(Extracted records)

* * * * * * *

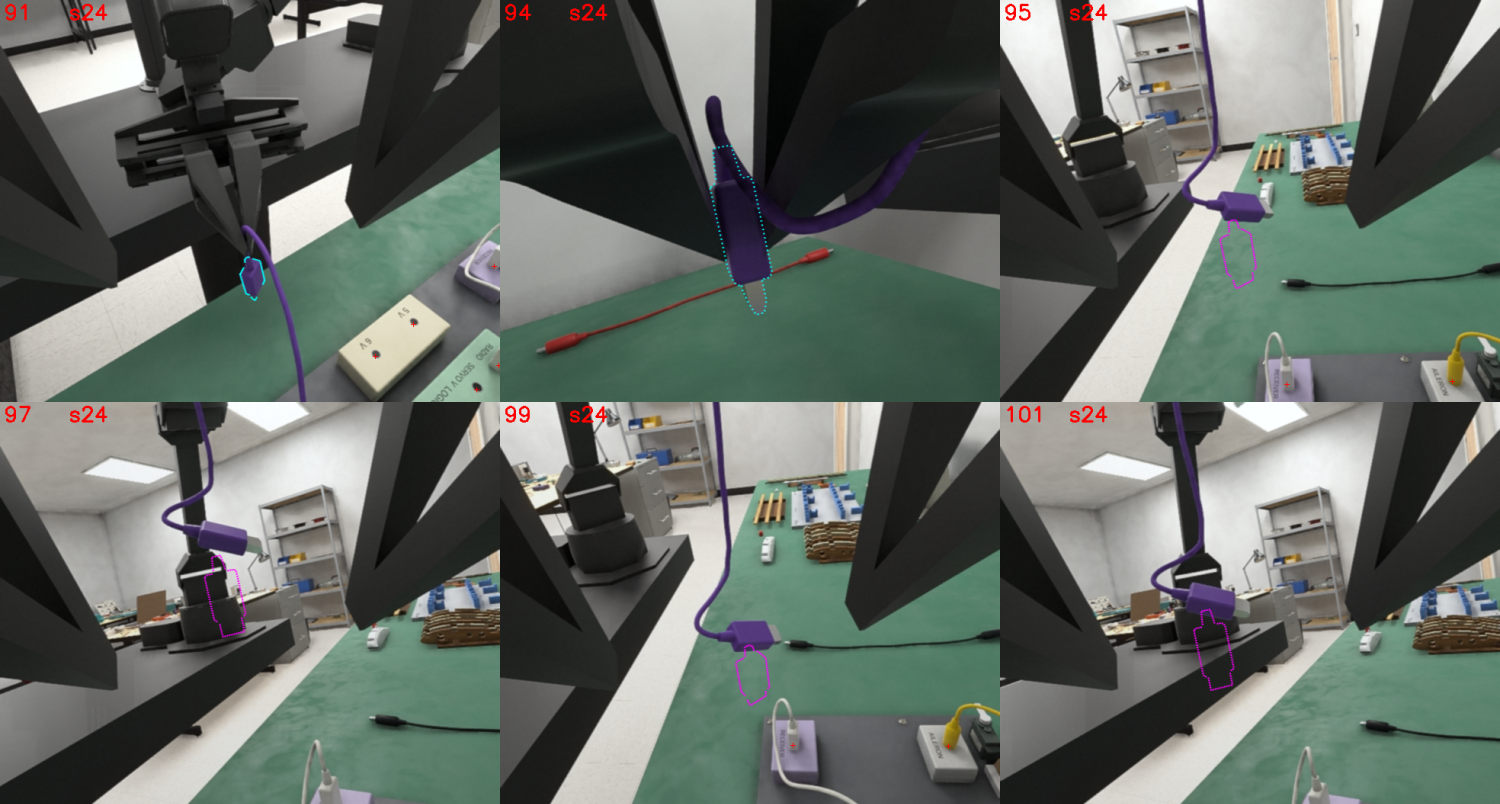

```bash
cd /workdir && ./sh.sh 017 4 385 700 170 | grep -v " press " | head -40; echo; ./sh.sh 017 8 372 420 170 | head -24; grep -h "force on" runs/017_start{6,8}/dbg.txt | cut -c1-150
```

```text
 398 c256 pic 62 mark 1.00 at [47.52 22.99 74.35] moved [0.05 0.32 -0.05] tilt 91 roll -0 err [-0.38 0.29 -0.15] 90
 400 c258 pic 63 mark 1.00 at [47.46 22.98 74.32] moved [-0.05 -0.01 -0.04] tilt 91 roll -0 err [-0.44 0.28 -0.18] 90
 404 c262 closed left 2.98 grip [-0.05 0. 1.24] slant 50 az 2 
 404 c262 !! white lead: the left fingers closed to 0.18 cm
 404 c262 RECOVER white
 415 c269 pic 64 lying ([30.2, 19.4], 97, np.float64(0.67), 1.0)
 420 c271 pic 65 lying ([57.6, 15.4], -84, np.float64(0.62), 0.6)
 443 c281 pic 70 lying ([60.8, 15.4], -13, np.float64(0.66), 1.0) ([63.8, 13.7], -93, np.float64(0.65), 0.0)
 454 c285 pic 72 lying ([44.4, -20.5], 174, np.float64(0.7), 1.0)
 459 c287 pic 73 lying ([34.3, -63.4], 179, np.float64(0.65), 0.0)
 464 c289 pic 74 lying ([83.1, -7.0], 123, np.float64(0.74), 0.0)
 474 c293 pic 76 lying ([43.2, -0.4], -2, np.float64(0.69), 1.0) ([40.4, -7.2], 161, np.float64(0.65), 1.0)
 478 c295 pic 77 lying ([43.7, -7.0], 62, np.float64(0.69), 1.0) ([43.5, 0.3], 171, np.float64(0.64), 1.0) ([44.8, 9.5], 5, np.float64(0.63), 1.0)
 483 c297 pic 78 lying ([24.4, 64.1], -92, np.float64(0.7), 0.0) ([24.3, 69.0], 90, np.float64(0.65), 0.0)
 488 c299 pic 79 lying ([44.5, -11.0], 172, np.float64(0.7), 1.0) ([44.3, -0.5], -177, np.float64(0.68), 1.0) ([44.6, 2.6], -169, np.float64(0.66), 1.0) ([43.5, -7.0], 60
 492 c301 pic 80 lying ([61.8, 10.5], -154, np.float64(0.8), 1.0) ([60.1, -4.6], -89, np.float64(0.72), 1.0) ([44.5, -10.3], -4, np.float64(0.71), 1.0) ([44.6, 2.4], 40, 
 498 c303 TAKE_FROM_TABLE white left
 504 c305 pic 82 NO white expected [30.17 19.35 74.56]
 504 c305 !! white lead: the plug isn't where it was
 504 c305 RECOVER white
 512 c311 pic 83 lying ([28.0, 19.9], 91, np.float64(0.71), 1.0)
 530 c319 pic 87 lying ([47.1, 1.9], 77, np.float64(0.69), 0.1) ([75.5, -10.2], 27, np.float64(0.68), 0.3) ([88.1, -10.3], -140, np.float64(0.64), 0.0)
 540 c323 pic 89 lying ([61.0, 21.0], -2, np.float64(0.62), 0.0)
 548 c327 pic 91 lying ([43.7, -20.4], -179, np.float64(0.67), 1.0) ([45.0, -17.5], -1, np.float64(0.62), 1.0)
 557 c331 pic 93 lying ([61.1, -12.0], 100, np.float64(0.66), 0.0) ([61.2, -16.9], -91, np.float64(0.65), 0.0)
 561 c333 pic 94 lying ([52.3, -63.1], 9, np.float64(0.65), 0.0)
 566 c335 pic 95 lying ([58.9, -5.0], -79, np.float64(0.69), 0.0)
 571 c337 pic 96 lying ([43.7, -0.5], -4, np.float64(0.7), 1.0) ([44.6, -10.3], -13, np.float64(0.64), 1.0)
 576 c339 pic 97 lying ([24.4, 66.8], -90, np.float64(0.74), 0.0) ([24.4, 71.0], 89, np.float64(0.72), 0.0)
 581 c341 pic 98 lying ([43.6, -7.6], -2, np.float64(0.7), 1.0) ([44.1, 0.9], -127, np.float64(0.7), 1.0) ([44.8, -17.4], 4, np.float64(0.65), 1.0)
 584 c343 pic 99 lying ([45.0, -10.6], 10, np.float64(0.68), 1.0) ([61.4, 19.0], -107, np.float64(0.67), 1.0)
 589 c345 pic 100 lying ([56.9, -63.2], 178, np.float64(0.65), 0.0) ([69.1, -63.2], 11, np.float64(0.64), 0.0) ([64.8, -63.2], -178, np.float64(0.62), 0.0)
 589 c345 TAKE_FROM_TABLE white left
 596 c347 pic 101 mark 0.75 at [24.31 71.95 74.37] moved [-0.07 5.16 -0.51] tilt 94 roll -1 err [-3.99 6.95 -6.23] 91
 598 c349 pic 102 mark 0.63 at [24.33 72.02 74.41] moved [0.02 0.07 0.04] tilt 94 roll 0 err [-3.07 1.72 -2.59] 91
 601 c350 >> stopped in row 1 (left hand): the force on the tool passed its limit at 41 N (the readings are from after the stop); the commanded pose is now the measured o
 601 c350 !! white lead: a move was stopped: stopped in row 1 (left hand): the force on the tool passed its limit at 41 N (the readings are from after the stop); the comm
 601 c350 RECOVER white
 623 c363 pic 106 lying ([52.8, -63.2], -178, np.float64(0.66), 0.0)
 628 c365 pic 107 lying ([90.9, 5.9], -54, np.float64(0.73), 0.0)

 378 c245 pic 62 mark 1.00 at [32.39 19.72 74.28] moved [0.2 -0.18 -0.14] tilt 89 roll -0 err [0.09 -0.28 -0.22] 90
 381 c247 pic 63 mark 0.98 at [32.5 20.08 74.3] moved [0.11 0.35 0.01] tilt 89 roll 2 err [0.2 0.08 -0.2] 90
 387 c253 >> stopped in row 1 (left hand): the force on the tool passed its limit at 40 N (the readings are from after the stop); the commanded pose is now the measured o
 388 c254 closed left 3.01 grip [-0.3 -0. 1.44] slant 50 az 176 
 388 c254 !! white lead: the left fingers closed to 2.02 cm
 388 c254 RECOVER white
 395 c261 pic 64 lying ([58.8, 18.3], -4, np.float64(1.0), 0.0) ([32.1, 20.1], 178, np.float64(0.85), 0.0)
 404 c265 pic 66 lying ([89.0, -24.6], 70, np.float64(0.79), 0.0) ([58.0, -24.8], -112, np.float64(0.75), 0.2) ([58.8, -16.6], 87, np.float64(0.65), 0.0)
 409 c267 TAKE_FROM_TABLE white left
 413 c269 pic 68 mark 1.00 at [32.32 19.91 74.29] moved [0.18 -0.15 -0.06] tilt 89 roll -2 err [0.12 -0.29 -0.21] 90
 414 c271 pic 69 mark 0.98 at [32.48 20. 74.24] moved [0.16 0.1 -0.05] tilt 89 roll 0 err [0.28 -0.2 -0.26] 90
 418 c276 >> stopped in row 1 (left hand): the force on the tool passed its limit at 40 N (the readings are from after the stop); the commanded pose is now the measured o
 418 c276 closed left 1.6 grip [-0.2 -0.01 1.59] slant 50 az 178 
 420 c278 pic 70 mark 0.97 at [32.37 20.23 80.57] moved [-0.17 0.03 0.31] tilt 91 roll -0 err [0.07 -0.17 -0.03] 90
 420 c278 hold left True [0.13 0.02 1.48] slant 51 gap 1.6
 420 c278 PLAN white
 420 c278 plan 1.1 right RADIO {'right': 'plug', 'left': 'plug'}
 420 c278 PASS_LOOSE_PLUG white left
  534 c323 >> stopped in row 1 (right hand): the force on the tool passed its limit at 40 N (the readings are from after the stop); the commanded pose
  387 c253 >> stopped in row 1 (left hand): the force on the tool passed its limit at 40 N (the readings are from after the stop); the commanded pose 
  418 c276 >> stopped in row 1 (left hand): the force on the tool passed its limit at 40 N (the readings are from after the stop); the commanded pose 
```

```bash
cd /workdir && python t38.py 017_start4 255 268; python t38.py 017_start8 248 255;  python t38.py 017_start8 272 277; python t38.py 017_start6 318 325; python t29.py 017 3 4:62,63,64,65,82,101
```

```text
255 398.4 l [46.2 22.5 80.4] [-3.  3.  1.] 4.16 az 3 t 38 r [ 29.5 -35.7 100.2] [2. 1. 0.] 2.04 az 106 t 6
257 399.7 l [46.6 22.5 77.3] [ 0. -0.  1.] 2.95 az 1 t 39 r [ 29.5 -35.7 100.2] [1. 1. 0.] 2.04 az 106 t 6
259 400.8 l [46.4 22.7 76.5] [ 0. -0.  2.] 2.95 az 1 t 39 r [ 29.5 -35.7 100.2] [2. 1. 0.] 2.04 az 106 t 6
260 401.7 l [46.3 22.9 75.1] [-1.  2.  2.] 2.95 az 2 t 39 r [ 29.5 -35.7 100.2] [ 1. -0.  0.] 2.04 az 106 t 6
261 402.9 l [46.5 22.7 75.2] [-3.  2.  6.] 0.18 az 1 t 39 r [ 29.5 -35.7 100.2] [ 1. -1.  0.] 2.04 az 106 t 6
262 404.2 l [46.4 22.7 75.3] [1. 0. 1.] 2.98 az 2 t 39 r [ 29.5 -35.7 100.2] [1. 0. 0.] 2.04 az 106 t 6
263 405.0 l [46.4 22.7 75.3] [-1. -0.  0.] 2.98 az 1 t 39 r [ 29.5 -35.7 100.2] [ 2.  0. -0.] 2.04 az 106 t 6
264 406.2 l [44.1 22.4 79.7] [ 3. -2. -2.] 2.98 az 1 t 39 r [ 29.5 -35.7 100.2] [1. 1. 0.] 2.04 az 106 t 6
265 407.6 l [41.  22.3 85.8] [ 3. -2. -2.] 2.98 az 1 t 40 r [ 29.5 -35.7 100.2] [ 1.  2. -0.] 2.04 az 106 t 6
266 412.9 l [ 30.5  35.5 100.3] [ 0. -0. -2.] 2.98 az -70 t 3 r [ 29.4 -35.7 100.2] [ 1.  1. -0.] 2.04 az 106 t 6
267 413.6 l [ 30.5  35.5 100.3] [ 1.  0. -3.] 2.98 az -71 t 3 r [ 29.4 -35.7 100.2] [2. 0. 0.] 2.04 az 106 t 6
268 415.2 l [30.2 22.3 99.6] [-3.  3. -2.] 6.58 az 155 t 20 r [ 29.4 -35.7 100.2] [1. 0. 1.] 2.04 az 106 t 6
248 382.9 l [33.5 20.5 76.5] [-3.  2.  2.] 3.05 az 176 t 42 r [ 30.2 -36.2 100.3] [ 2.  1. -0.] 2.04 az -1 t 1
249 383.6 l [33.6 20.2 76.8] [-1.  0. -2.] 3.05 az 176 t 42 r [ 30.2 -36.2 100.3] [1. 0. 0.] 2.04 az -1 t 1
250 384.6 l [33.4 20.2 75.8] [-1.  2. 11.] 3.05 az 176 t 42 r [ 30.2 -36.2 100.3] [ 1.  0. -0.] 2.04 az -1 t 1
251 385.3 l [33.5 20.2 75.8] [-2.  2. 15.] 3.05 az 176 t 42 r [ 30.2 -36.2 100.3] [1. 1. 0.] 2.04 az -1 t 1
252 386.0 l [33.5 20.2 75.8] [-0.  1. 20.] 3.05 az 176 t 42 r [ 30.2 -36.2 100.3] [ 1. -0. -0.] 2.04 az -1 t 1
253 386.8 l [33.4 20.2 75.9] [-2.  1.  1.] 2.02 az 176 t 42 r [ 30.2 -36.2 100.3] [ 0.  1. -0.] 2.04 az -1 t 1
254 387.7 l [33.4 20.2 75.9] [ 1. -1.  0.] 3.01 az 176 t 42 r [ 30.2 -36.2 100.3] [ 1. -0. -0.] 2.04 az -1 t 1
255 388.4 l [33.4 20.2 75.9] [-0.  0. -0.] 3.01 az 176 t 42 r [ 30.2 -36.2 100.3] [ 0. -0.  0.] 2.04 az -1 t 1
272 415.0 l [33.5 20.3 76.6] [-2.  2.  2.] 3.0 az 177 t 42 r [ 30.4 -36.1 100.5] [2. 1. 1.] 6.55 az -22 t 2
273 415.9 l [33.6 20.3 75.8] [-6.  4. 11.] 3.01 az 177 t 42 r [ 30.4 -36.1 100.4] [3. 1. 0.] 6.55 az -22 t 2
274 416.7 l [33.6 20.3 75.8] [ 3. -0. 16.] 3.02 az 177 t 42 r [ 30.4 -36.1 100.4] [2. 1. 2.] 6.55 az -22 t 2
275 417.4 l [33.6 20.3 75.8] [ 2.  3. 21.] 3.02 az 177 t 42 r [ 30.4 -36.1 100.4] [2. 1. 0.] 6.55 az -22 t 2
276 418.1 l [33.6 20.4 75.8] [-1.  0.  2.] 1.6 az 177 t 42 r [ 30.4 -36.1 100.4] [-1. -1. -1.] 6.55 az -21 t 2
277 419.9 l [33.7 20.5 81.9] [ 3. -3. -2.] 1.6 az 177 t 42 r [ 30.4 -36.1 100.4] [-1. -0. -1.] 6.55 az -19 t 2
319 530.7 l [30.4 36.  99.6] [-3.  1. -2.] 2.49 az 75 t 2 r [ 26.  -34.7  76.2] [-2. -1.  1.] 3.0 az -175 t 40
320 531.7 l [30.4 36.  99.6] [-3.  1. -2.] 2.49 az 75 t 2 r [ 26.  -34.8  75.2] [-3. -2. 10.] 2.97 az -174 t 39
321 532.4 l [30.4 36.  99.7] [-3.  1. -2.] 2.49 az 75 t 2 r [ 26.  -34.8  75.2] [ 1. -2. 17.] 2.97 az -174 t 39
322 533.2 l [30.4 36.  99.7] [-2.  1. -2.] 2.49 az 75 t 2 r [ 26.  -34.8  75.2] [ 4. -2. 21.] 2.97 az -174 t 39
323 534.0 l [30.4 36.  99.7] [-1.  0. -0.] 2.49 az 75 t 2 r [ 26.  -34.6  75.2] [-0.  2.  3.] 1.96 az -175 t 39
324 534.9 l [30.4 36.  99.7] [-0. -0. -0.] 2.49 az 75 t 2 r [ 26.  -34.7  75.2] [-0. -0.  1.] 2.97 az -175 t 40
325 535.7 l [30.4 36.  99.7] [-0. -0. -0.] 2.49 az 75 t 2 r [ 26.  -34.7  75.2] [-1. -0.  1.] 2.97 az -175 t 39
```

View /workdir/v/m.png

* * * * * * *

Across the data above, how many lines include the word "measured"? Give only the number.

3